UMA DOR SEM ADJETIVO

Por Ramalho Leite

Alguém me mandou dizer pela net: quando um pai morre, deixa órfãos. Quando falece um marido, nasce uma viúva. Quando morre um filho não há substantivo ou adjetivo que qualifique essa perda. Estou procurando palavras para descrever a dor que senti ao ver sepultar meu filho mais novo, vítima da violência das estradas. Para nascer, pulou apressado do ventre da mãe, só dando tempo ao médico colocar as luvas. Eu entrava ainda na sala de parto, por isso foi o único filho que não vi nascer. Se tinha pressa para viver, viveu feliz com a família que constituiu e amava acima de todas as coisas. Se entrou apressado no mundo, foi embora cedo demais, esse filho que eu amava tanto.

Filho de políticos, nunca utilizou as benesses que o poder poderia oferecer. Lutou para conquistar seu lugar ao sol. Trabalhou em empresa privada, submeteu-se a concursos públicos e colocou sua inteligência e capacidade a serviço da causa da justiça. Era um revoltado com as injustiças. Costumava me procurar para que eu ajudasse um conhecido em dificuldade. Não precisava ser amigo dele, bastava que tomasse ciência da sua história. E quantos desses seus interlocutores eu não atendi e resolvi problemas. Preocupava-se mais com o próximo do que consigo mesmo. Era religioso e tinha absoluta fé em Deus e nos seus desígnios.

Quando criança foi vítima de um medicamento aplicado em dose excessiva. Corri em busca de Fernando Cunha Lima, seu pediatra. O socorro lhe salvou a vida mas deixou sequelas visíveis em um tique nervoso que não o largou até a morte. Agora o poeta Fernando me manda um poema em homenagem ao seu pequeno cliente: Hoje essa dor maior a te afligir,/Bem maior do que uma punhalada,/E dor como paixão fica marcada,/Dentro do peito sem querer sair. E conclui: Apenas pede a Deus compreensão/pra suportar tamanha provação/De Pai pra Pai ao enterrar teu filho/. Agradecido ao poeta, chorei por ele não poder, pela segunda vez, salvar a vida do meu filho.
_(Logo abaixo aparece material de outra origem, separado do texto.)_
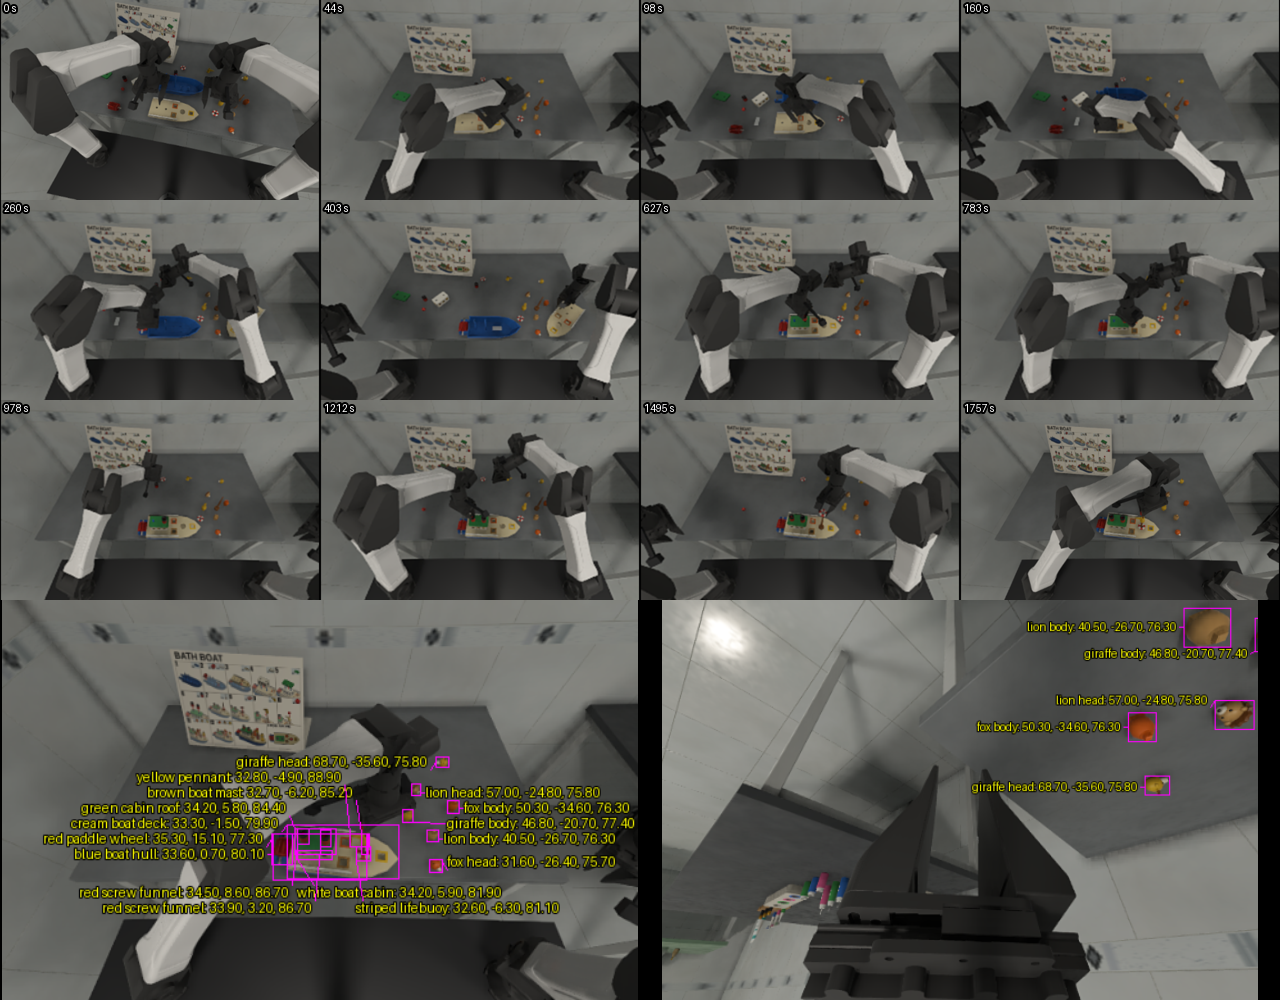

Flávio era a alegria em pessoa. Onde chegava dominava o ambiente com seu afeto contagiante. Por onde passou só fez amigos e todos eles choram a dor da sua partida. Companheiros que o conheceram nos colégios Pio XII e Pio X, na Faculdade de Direito da UFPB, da antiga TELPA ou no TRE estiveram a rememorar passagens, gestos e atitudes do seu comportamento exemplar como amigo solidário e afetuoso. Recebi milhares de mensagens e foi impossível responder a todas, uma a uma.

Perdi também o meu maior admirador. Tudo que eu fazia, escrevia ou publicava era motivo de seu orgulho. Muitas vezes, lhe entreguei a primeira leitura de meus trabalhos. Ele também fazia o mesmo, e só depois, mandava os seus escritos à publicação. Seus trabalhos técnicos revelavam um estudioso do direito eleitoral, preocupado em descobrir a verdade e ver realizada a justiça. Alguns sítios da internet a nível nacional, publicaram sua obra, esporádica mas na direção da melhor verdade.

Agora devo procurar o aconchego das minhas netas. A vida pública costuma nos afastar da família. Flavio chegou a proclamar essa sua mágoa em trabalho escolar. Lamentava não ter o pai por perto em todas as horas, para o cinema, para o futebol ou para buscá-lo na escola. Essa dívida eu procurei pagar me aproximando mais do homem que se tornou. Mas perdi grande parte da sua alegria infanto-juvenil. Que Deus me dê uma vida mais longa. Eu preciso pagar a minha netas o carinho que não dei ao pai delas.